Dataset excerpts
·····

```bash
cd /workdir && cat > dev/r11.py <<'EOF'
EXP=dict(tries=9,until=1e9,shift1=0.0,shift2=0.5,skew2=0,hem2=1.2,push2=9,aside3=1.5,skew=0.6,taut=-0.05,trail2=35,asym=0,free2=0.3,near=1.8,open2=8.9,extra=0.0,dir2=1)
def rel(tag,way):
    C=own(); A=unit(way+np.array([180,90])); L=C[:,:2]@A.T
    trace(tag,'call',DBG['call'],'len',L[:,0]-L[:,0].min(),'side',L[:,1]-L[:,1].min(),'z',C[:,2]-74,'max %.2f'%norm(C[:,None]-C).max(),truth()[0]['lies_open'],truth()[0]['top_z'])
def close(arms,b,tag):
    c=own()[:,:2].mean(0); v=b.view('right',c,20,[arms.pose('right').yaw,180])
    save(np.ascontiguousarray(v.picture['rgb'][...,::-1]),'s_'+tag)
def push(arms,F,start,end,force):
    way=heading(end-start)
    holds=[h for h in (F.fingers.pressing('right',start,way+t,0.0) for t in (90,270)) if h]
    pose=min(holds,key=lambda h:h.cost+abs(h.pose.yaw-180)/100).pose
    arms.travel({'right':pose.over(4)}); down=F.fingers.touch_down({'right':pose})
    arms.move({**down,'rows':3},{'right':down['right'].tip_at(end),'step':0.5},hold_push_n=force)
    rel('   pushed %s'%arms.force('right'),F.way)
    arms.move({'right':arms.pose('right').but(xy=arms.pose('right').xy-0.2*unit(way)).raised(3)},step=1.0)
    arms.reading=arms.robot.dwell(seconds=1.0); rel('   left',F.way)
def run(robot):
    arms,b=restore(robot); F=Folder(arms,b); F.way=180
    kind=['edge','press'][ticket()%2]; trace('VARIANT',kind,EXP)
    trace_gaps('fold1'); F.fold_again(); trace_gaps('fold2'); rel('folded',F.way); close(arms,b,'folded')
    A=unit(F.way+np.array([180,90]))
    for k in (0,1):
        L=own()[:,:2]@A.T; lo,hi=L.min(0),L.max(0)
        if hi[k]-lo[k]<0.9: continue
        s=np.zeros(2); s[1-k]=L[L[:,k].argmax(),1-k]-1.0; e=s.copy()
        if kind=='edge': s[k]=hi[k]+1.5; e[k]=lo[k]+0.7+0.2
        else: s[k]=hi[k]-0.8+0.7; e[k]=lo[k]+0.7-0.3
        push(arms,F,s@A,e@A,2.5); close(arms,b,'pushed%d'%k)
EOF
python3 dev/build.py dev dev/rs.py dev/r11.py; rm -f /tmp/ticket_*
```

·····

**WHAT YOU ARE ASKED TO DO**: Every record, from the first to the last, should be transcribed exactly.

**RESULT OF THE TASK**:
```bash
cd /workdir && cat > dev/r11.py <<'EOF'
EXP=dict(tries=9,until=1e9,shift1=0.0,shift2=0.5,skew2=0,hem2=1.2,push2=9,aside3=1.5,skew=0.6,taut=-0.05,trail2=35,asym=0,free2=0.3,near=1.8,open2=8.9,extra=0.0,dir2=1)
def rel(tag,way):
    C=own(); A=unit(way+np.array([180,90])); L=C[:,:2]@A.T
    trace(tag,'call',DBG['call'],'len',L[:,0]-L[:,0].min(),'side',L[:,1]-L[:,1].min(),'z',C[:,2]-74,'max %.2f'%norm(C[:,None]-C).max(),truth()[0]['lies_open'],truth()[0]['top_z'])
def close(arms,b,tag):
    c=own()[:,:2].mean(0); v=b.view('right',c,20,[arms.pose('right').yaw,180])
    save(np.ascontiguousarray(v.picture['rgb'][...,::-1]),'s_'+tag)
def push(arms,F,start,end,force):
    way=heading(end-start)
    holds=[h for h in (F.fingers.pressing('right',start,way+t,0.0) for t in (90,270)) if h]
    pose=min(holds,key=lambda h:h.cost+abs(h.pose.yaw-180)/100).pose
    arms.travel({'right':pose.over(4)}); down=F.fingers.touch_down({'right':pose})
    arms.move({**down,'rows':3},{'right':down['right'].tip_at(end),'step':0.5},hold_push_n=force)
    rel('   pushed %s'%arms.force('right'),F.way)
    arms.move({'right':arms.pose('right').but(xy=arms.pose('right').xy-0.2*unit(way)).raised(3)},step=1.0)
    arms.reading=arms.robot.dwell(seconds=1.0); rel('   left',F.way)
def run(robot):
    arms,b=restore(robot); F=Folder(arms,b); F.way=180
    kind=['edge','press'][ticket()%2]; trace('VARIANT',kind,EXP)
    trace_gaps('fold1'); F.fold_again(); trace_gaps('fold2'); rel('folded',F.way); close(arms,b,'folded')
    A=unit(F.way+np.array([180,90]))
    for k in (0,1):
        L=own()[:,:2]@A.T; lo,hi=L.min(0),L.max(0)
        if hi[k]-lo[k]<0.9: continue
        s=np.zeros(2); s[1-k]=L[L[:,k].argmax(),1-k]-1.0; e=s.copy()
        if kind=='edge': s[k]=hi[k]+1.5; e[k]=lo[k]+0.7+0.2
        else: s[k]=hi[k]-0.8+0.7; e[k]=lo[k]+0.7-0.3
        push(arms,F,s@A,e@A,2.5); close(arms,b,'pushed%d'%k)
EOF
python3 dev/build.py dev dev/rs.py dev/r11.py; rm -f /tmp/ticket_*
```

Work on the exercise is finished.